It would be difficult to find a more appropriate symbol of the battle for food retailing’s future than Soylent, the “meal replacement drink” doing phenomenal sales online and now charging into retail stores.
Developed by a Bay Area software engineer experimenting with nutrition, the drink (and associated powder mix) attracted the attention of the tech community—and eventually, venture investors—who latched onto the revolutionary notion that Soylent wasn’t just another trendy functional food, but a lifestyle in and of itself. For a generation of consumers with neither the time nor the inclination to cook, and with many lacking the means to afford making multiple trips to restaurants, the meal-in-a-bottle provided an ideal solution. Founder Rob Rhinehart boasted of owning neither dishes nor a refrigerator, having turned his kitchen into a library, and living off of nothing but Soylent for 30 days.

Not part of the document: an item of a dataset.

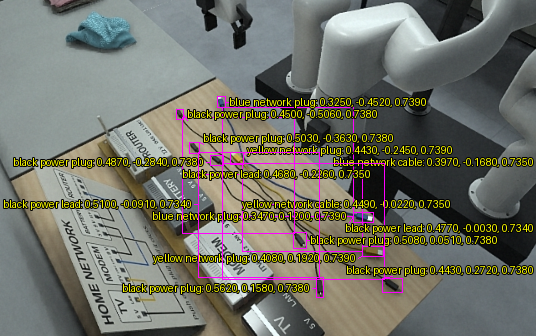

Soylent also struck a chord with a name out of a classic science fiction novel, and its nifty packaging likens to a modern take on the old-time medicine bottle. Its marketing resembles that of software as much as food: Its products are indexed as they’re updated (Soylent powder, for example, is currently version 1.8) and come with “release notes” regarding formulation changes as though they were software bug fixes. It was lauded for innovative promotions including a campaign executed completely on the darknet utilizing an AI spokesbot named Trish.
All this has helped Soylent become one of Amazon’s highest-selling grocery products and have a thriving online subscription model.
The company today acknowledges its users needn’t be so hardcore. It positions its products not as replacements for any or all food, but as a smart way to address “food voids,” or times when a body needs fuel but hasn’t the time to prepare or purchase a meal, replacing less healthy choices such as fast food, salty snacks or skipping a meal entirely. After all, where Soylent wants to go, its needs to co-exist with other foods.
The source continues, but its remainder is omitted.